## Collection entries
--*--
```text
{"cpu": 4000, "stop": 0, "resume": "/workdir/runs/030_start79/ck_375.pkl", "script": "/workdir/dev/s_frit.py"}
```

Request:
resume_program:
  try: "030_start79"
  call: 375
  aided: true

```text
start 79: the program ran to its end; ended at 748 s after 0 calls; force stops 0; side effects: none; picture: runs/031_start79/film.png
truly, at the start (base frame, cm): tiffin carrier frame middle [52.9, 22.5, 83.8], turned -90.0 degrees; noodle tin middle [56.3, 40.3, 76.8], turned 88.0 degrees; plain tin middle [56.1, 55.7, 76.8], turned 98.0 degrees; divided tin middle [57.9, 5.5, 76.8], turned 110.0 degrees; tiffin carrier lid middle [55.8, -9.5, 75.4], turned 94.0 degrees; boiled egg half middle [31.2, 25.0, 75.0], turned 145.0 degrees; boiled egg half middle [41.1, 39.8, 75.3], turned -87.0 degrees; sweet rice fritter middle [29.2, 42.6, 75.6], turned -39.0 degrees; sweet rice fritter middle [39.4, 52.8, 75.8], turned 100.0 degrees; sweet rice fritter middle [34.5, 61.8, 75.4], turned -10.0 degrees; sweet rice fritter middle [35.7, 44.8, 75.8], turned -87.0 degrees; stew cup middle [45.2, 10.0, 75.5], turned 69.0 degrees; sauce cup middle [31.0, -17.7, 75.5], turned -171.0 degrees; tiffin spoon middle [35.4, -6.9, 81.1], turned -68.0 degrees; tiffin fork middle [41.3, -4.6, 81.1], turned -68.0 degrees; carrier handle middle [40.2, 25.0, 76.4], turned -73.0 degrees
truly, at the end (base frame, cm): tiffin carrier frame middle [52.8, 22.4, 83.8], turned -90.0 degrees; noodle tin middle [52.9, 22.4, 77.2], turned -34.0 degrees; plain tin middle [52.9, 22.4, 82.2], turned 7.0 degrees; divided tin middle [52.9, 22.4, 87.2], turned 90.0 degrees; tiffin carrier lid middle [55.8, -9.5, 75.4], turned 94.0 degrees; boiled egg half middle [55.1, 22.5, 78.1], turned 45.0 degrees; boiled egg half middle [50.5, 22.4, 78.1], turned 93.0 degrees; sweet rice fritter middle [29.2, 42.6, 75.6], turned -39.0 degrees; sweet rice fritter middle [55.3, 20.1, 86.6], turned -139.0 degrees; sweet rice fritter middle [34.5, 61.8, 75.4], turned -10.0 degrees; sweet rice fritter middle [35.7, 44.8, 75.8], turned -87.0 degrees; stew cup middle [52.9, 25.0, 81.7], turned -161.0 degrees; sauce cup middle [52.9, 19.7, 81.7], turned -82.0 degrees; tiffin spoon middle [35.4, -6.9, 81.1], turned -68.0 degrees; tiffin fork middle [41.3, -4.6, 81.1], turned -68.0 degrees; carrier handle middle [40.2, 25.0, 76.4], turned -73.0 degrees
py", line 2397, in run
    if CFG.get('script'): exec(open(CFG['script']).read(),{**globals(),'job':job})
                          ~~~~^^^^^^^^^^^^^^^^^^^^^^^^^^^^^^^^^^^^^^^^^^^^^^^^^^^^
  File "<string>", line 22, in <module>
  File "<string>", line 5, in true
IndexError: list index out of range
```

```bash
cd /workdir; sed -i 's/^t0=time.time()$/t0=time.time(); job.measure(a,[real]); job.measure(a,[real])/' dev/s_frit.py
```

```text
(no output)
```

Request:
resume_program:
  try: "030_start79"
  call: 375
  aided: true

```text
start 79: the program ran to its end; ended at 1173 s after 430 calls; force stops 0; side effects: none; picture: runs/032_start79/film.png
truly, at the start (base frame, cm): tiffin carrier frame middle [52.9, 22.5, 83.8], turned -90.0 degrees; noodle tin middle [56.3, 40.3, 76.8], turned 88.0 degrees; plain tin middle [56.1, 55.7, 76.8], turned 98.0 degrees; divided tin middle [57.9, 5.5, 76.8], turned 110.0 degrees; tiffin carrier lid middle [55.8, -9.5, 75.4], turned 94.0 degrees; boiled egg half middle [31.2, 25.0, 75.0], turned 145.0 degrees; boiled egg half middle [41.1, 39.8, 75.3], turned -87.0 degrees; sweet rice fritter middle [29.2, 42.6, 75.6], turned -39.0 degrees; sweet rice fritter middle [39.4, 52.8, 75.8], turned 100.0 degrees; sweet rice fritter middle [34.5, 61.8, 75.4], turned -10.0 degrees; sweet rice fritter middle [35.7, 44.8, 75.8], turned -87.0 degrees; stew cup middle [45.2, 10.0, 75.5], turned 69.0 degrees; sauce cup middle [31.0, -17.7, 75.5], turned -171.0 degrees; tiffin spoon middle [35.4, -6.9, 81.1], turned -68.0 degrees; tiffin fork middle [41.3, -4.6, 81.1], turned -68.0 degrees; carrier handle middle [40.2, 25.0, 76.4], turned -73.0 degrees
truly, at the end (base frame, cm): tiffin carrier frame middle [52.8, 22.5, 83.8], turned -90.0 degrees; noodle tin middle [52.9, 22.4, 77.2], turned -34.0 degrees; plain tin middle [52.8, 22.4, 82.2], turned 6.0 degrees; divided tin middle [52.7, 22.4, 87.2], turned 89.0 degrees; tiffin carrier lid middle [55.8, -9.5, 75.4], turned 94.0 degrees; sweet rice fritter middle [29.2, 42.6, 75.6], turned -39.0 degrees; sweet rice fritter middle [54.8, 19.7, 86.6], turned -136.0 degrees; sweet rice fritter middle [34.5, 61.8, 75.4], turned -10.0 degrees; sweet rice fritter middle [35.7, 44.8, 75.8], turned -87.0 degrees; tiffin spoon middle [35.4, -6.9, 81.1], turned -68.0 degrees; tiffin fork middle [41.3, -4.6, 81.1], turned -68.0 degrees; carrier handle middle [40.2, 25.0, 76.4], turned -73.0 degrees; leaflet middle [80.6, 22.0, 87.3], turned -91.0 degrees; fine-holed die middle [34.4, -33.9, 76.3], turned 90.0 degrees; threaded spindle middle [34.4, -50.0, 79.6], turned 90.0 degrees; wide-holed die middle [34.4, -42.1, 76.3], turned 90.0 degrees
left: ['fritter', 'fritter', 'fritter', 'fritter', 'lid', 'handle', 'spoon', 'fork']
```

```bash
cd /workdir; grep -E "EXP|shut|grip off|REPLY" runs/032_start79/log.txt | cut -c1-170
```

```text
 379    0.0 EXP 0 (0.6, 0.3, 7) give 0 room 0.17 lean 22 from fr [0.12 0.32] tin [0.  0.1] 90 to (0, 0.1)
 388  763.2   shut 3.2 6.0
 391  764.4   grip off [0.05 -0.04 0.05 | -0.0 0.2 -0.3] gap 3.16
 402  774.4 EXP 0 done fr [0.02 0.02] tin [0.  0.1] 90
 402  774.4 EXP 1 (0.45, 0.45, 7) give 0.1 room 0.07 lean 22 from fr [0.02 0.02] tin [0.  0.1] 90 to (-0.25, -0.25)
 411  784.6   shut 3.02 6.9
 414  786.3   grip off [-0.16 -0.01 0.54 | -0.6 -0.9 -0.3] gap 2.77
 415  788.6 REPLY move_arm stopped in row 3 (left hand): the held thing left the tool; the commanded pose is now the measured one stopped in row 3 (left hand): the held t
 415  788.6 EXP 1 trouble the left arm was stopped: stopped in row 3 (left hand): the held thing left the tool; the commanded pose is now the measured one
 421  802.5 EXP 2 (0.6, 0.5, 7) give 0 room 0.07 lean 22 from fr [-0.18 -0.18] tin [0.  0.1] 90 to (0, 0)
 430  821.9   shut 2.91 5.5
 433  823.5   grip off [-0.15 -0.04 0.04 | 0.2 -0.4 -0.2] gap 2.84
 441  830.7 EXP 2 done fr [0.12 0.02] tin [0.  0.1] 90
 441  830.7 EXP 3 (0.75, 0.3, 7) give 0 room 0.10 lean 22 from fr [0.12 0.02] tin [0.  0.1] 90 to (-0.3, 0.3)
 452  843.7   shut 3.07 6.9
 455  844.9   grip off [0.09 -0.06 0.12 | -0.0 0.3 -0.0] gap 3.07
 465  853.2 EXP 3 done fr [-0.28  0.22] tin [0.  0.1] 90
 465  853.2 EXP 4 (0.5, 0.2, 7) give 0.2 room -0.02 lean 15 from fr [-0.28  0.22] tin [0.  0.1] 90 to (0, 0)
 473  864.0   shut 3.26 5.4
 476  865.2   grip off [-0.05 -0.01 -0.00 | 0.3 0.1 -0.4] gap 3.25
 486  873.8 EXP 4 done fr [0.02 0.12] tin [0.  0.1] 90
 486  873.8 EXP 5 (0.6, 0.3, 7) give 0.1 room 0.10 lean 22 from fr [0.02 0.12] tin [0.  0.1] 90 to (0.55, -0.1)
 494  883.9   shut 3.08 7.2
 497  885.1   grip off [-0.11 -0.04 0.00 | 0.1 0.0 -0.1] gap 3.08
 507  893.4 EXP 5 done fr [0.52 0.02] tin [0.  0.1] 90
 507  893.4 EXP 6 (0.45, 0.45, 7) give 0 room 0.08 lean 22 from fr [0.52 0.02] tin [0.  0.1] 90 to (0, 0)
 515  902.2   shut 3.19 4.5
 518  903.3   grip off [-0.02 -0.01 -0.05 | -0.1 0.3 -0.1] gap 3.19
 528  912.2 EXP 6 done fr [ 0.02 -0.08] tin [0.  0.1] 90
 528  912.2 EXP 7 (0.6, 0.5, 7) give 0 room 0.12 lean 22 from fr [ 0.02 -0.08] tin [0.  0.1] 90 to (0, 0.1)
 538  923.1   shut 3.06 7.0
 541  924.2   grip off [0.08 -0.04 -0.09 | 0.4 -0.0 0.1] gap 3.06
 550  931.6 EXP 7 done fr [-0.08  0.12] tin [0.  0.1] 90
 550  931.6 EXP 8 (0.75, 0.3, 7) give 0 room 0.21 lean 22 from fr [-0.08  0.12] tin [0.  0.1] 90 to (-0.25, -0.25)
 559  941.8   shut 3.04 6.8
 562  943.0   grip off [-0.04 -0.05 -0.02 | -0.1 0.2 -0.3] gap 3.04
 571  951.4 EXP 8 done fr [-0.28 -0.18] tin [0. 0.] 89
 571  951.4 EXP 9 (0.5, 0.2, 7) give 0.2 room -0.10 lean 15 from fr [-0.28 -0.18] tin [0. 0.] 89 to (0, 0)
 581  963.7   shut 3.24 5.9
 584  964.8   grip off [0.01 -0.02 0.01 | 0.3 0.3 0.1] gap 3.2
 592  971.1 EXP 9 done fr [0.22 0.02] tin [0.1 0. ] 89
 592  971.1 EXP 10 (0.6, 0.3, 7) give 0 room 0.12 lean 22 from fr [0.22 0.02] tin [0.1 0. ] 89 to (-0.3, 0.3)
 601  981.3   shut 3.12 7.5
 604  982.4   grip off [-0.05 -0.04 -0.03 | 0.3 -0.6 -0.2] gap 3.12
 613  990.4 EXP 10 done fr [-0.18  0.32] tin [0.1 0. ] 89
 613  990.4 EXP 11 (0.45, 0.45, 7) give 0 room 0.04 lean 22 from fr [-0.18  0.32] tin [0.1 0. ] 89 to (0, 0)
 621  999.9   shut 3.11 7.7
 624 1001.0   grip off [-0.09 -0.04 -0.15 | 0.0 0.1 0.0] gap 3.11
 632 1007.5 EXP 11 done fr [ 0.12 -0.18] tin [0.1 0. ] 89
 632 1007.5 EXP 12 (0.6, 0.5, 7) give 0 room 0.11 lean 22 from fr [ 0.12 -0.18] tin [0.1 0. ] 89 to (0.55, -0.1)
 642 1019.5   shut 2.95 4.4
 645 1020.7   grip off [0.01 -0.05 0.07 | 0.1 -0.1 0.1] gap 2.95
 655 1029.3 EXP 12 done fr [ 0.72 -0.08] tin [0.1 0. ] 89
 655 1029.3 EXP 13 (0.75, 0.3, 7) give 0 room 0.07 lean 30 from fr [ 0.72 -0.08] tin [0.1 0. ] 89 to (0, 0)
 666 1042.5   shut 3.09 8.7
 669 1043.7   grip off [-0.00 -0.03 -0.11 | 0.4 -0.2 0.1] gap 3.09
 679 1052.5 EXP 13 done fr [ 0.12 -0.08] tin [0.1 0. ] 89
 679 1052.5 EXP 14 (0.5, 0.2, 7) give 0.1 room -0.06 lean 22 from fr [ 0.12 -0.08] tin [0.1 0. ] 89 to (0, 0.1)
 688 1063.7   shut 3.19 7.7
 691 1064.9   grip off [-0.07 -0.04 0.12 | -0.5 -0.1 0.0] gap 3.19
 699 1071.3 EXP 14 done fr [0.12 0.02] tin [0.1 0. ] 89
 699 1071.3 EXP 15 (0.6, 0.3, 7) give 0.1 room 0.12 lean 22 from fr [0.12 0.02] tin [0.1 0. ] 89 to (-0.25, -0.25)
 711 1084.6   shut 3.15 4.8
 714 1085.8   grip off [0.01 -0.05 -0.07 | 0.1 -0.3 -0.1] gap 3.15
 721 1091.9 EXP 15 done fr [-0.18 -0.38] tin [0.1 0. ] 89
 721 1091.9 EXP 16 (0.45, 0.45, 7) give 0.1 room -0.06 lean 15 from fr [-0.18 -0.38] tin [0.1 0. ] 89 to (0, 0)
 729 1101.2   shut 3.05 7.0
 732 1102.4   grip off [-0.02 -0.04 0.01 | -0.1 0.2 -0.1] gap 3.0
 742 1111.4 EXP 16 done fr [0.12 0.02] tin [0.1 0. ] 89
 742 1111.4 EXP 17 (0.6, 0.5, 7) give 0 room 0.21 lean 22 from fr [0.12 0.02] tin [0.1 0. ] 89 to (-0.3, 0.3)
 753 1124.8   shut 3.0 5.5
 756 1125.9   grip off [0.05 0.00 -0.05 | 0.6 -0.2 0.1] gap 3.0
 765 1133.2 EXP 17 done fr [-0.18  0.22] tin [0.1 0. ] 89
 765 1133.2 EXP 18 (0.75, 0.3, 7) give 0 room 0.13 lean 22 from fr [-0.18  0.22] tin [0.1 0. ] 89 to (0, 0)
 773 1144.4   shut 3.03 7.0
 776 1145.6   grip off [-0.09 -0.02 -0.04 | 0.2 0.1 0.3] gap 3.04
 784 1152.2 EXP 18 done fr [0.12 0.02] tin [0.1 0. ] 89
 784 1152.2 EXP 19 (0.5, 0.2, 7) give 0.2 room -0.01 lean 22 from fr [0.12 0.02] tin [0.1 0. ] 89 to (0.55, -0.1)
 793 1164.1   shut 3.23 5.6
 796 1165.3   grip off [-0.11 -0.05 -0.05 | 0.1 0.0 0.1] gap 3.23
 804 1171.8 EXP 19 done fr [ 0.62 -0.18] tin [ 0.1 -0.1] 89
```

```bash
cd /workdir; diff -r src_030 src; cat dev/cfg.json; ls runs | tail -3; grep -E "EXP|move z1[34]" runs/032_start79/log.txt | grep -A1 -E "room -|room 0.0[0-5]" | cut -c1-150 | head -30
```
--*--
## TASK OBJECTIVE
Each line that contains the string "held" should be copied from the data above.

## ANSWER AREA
 415  788.6 REPLY move_arm stopped in row 3 (left hand): the held thing left the tool; the commanded pose is now the measured one stopped in row 3 (left hand): the held t
 415  788.6 EXP 1 trouble the left arm was stopped: stopped in row 3 (left hand): the held thing left the tool; the commanded pose is now the measured one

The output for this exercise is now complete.